In our results, though poly-lysine and collagen coatings increased attachment and proliferation of cells, they cannot enhance BMSC differentiation as demostrated by lower expression of osteogenesis-related markers compared to HAp and HAp-Col coated scaffolds in Figure 3A-F and Figure 4A-B. These poly-lysine and collagen coatings seemed to be lack of the ability to accelerate osteogenesis BMSC differentiation. PCL scaffolds need inorganic phase of native bone, a necessary component, to mimick the complete matrix for promoting BMSC differentiation. These results further confirmed that HAp plays a pivotal role in maintaining biocompatibility and osteoinductivity of the scaffolds in the context of BTE.

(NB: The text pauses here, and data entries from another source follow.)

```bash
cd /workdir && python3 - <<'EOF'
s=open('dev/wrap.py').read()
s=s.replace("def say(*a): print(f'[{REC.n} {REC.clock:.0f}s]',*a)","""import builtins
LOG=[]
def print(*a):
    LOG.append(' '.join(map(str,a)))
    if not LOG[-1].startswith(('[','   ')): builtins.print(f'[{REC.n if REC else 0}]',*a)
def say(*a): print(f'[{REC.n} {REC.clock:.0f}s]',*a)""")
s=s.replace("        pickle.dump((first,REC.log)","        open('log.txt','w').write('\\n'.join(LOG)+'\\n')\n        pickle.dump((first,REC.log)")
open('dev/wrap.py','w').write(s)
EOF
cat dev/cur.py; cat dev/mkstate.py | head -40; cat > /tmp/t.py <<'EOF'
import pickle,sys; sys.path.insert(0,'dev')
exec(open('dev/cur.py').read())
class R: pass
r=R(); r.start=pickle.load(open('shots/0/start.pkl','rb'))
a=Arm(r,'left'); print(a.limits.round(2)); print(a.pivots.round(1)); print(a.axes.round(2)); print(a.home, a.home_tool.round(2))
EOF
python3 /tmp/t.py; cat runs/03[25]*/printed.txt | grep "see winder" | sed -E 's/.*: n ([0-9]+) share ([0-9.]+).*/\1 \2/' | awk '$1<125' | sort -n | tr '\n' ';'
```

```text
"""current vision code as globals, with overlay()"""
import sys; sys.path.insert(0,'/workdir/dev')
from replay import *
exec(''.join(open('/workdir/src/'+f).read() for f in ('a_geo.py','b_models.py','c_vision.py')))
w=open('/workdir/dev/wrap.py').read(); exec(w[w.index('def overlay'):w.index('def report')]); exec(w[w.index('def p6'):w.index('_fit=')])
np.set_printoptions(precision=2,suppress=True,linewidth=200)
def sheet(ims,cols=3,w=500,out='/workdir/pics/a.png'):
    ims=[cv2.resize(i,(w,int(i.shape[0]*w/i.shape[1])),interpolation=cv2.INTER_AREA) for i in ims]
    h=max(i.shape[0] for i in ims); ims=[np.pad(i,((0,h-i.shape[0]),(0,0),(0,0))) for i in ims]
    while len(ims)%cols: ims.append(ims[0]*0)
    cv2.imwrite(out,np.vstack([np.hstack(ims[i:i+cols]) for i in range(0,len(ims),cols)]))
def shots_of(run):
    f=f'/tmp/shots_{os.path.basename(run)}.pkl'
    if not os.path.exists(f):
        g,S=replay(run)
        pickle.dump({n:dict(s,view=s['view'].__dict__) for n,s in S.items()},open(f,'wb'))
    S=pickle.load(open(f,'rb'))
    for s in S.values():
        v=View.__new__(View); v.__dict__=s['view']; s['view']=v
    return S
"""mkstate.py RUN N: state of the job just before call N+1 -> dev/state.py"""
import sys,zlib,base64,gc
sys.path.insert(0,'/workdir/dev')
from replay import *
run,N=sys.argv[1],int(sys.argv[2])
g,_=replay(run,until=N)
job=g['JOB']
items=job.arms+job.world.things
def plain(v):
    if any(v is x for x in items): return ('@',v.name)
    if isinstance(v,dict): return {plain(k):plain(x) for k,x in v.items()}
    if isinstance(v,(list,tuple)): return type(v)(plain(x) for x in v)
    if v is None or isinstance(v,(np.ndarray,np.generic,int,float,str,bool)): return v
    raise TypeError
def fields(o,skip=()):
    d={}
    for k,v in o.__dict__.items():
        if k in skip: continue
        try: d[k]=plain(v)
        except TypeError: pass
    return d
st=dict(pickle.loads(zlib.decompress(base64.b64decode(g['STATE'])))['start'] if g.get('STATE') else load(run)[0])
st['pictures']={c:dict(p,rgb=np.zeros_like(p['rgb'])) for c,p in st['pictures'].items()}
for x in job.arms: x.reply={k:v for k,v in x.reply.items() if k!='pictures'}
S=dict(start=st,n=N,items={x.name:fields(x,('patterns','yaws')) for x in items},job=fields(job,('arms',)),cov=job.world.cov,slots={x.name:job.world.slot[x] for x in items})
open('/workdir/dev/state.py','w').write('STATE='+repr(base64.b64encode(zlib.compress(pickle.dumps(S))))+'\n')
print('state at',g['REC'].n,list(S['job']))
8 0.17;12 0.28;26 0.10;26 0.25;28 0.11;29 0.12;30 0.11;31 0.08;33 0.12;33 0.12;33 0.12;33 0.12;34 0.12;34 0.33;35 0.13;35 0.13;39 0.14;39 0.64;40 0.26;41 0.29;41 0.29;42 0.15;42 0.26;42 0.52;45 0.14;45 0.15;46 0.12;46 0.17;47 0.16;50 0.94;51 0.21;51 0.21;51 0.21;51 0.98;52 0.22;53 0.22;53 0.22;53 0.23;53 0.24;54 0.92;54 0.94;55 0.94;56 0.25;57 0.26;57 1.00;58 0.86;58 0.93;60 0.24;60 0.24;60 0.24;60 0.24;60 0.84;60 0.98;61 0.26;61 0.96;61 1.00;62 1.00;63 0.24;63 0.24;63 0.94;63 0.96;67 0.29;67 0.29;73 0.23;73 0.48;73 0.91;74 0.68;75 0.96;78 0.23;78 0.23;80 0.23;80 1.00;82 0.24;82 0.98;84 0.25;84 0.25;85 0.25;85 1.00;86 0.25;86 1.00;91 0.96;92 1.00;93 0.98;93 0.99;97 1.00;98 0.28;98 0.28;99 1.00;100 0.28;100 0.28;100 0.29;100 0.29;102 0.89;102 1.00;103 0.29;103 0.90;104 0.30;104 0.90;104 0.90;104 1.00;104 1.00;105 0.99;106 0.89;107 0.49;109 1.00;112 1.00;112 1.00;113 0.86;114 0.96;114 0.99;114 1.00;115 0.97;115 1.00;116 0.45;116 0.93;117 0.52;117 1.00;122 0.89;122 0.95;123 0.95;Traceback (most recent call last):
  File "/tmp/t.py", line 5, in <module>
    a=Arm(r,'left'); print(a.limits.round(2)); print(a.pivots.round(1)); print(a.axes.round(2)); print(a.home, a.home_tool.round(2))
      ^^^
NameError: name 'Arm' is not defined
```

To the best of our knowledge, the interaction between BMSCs and PCL scaffolds coated with both HAp and collagen haven’t been studied throughly by any other groups yet. The incorporation of BMSCs into BTE biomaterials is an accepted strategy for accelerated bone formation and osteointegration during bone defect repair and regeneration [9]. This present study introduces an easy method to immobilize BMSCs on the 3D porous PCL scaffolds and provides further evidence that modification of 3D PCL scaffolds with both HAp and collagen elicits specific cellular responses and improves the final cell-biomaterial interaction. This finding suggests that the co-coating of both HAp and collagen promotes regeneration and that the system has potential in BTE.

Conclusions

This study demonstrates that HAp-collagen coated PCL scaffolds possess appropriate nano-structures, surface roughness, and nutrients, offering a favorable environment for osteogenesis. The co-coating of collagen and HAp in the PCL scaffolds promotes BMSC proliferation and differetiation which play essential roles in the physiological process of ostogenesis. HAp-collagen coated PCL scaffolds take the advantages of all materials, providing promising potential for bone tissue engineering applications.